Bella soltó un bufido:
– Eso dices tú -se quedó mirando fijamente la hoja rayada y Þóra no pudo evitar imitarla. La azafata anunció a los pasajeros por los altavoces que comenzaban el descenso hacia Reikiavik y que tenían que poner el asiento en posición vertical y abrocharse los cinturones de seguridad-. ¿Has leído alguna vez de algún accidente en el que los únicos supervivientes tuvieran la mesa plegada o el respaldo del asiento en posición vertical? -preguntó Bella en voz tan alta que otras personas pudieron oírla-. Yo creo que se trata de proteger las mesas y los asientos si el avión se estrella. Menudo rollo.
El pasajero que estaba sentado al otro lado del pasillo miró a Bella muy molesto y cerró su mesa con un golpetazo.
Þóra se concentró en mirar al frente y fingir que no pasaba nada. Pasó página y miró la siguiente hoja, que resultó estar vacía. No había anotaciones para los días 20 y 21 de enero. «Maldita sea», pensó Þóra; hasta ese momento no había habido ni una línea que pudiera relacionarse con la cabeza y la caja. El diario se quedó atrás la noche de la erupción, por eso la única esperanza para Markús era que Alda hubiese escrito algo sobre ese suceso el día 22, pues la erupción empezó por la noche. Por eso sería estupendo que la página correspondiente no estuviera vacía. Þóra respiró hondo y cruzó los dedos antes de pasar página.

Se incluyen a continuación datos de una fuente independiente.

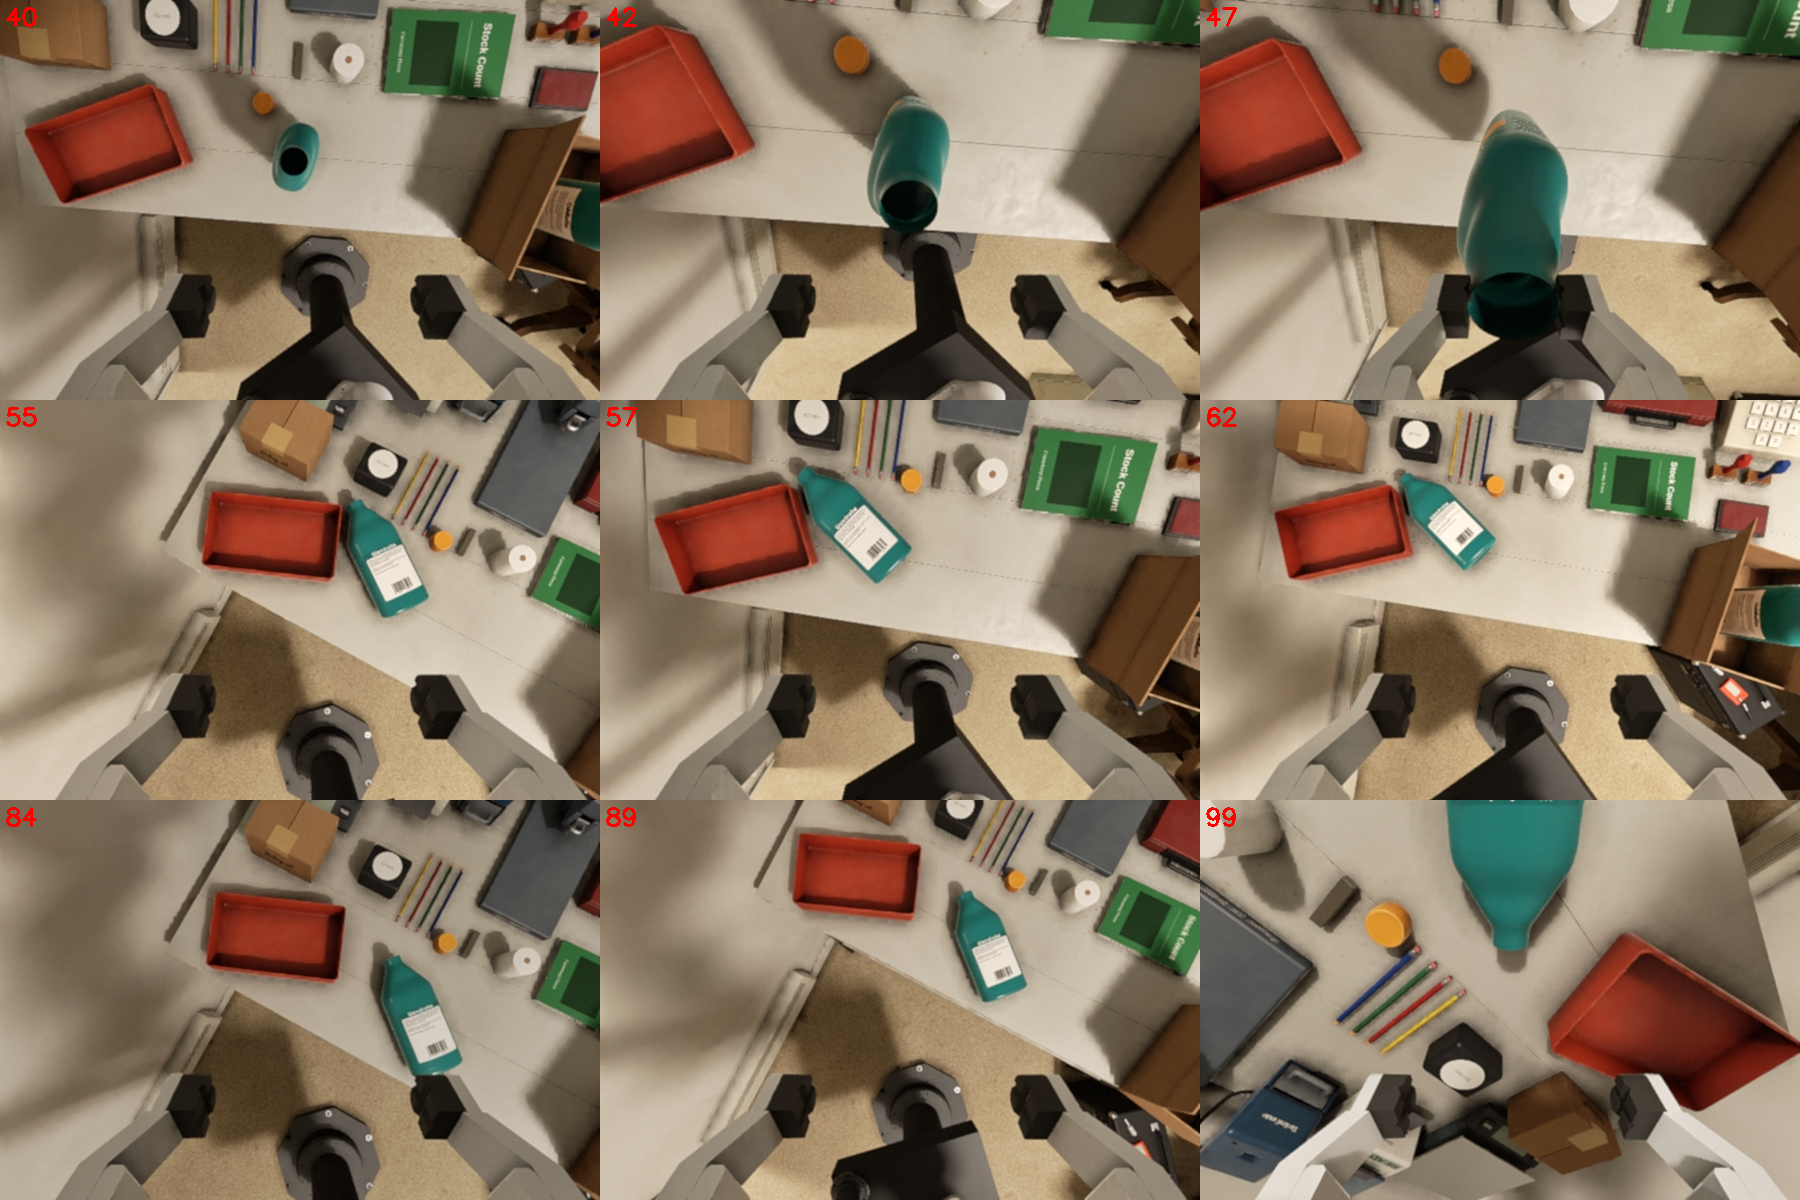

Afortunadamente, la página fechada el 22 de enero no estaba ni vacía ni rayada como la anterior. Pero, seguramente, Alda estaba bajo la influencia de medicamentos o casi delirando cuando escribió la entrada del día. Þóra se sentía totalmente incapaz de entender de ninguna manera aquel texto incoherente que, a diferencia de los anteriores escritos de Alda, recorría la página haciendo olas en lugar de seguir líneas rectas. El texto constaba de una repetición de las palabras «asco asco asco» y diversos «¿por qué salí? ¿por qué? ¿por qué?» y también «quiero morirme». Todo eso estaba mezclado y Þóra no pudo ver que la disposición tuviera algún sistema especial. En la línea que seguía a ese caos decía:
No escribiré más en este cuaderno. Lo hago por Dios y por mamá y papá y luego me mataré. Nunca volveré aquí.
Aquello parecía estar escrito con más serenidad, porque las letras eran rectas y estaban mejor trazadas. No había nada más. Aunque, en realidad, el bolígrafo había hecho una línea hasta la parte de abajo de la página, y abajo del todo ponía, en una letra diminuta que apenas era legible:
Markús.
Þóra dejó el cuaderno y suspiró. ¿Por qué demonios no había sido más clara Alda? Aquello parecía ir en la dirección correcta, daba a entender claramente que la chica había sufrido un shock. Si se añadía algo de fantasía a lo último, el nombre de Markús en la página podía interpretarse como una indicación de que quizá él podría ayudarla. Lo escrito no demostraba, por otra parte, la versión de su cliente. Después de esas páginas, las demás del diario estaban completamente vacías.